From her sister Penny,
Candy was nearly perfect, however there were a few incidents growing up that showed a little different side to her. When we were little, she would come up behind us and pull our hair and then run screaming to Mom. Now , who do you think got in trouble? Actually, that is the only such memory I have. All my other memories are of a sweet, patient, kind, and supportive sister.

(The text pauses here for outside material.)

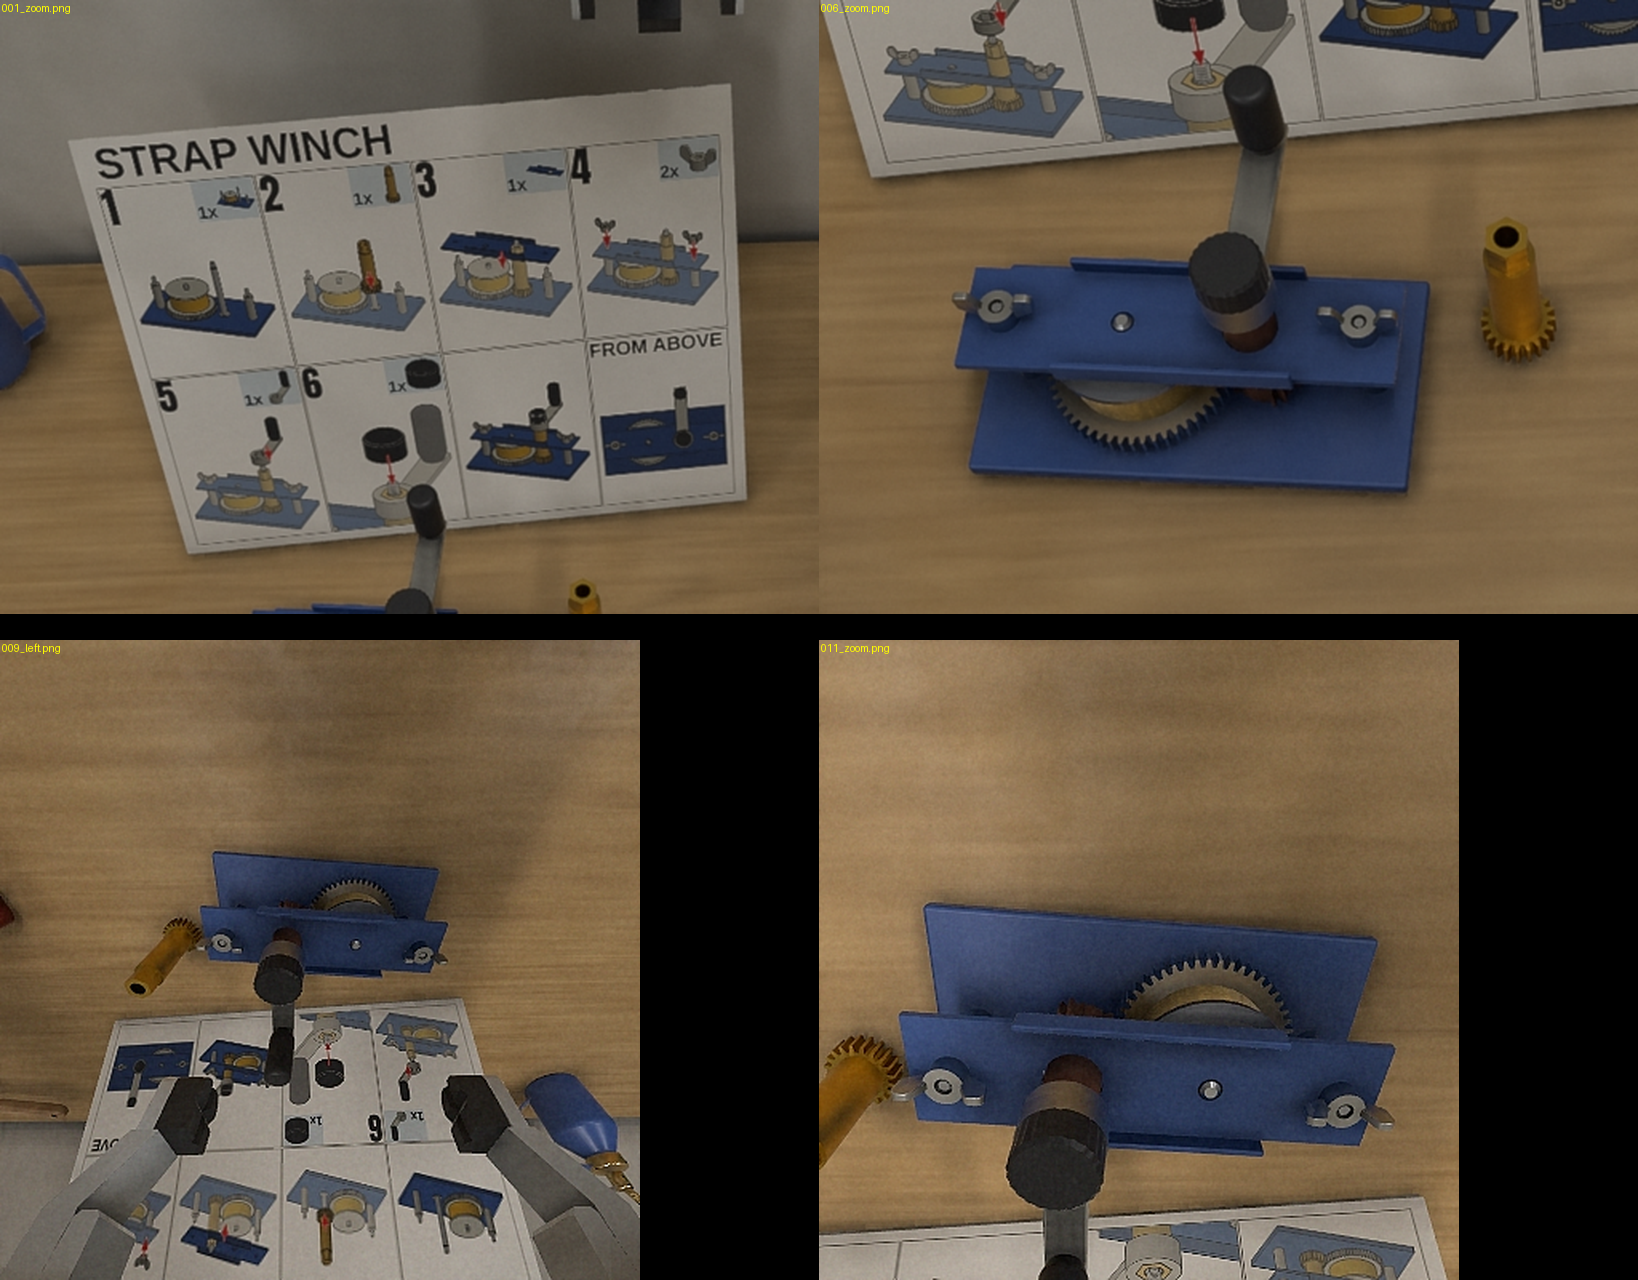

A few years ago, my friend Dottie, went to Houston with her hubby, who was having
cancer treatments. I called Candy and asked if she could check in on them from time to time. Candy, being Candy, did far more than that. She took Dottie under her wing,
and visited and provided meals for the few months that they were there. She involved the R.S. sisters in helping to provide meals. She took Dottie places she needed to go. I felt such love for my sister as she lovingly provided this service for someone she didn't even know. Dottie has told me over and over again, how much she appreciated Candy's love and concern for her.
When I spent some time living with Dan's parents, Candy and Craig were still in Utah finishing up school. Candy was my refuge in the storm. It was so hard to have two little boys to take care and no Dan to help me. My father in law was ill and eventually hospitalized, so Mom J. had to focus on his care. I would go over to Candy's in the morning and take care of Jamie while she went to school and then talk and visit with her when she got back. I don't think I would have survived nearly as well, if I hadn't had her love and support.
Candy has always been the voice of reason. I find myself asking all the time, "How would Candy react to this situation?" "How would she handle this problem?" So even beyond the grave, she's helping me to be a better person.
I was able to go and be with her for three weeks last October as she began her chemo treatments. We did some projects together and I thought "How fun it would have been to live closer to her and do projects together." That was such a choice time to be there with her. Often when I would come out of my room, she would be kneeling beside her bed having her morning prayer. One day as we were talking, she told me
"I'm okay with what ever the Lord has in store for me." What a woman of faith and inspiration.
All of us sisters were there when Candy got the news that she wasn't going to make it.
I have never seen anyone face such a pronouncement with the courage and acceptance that she did. How difficult it must have been for her to know that she would be leaving her husband, and children, especially Tyler and of course all of her beautiful grandchildren for a season. As I sat with her on the couch holding her hand
knowing it would be the last time until we meet again, I felt tremendously blessed
that the Lord allowed such a beautiful person, inside and out, to be my sister.
I will forever miss you and always love you. Get those projects lined up for when we meet again. Does having your body restored in all of it's glory, mean that you will now have talents like Candy had on this earth? I can't wait to find out!!!!!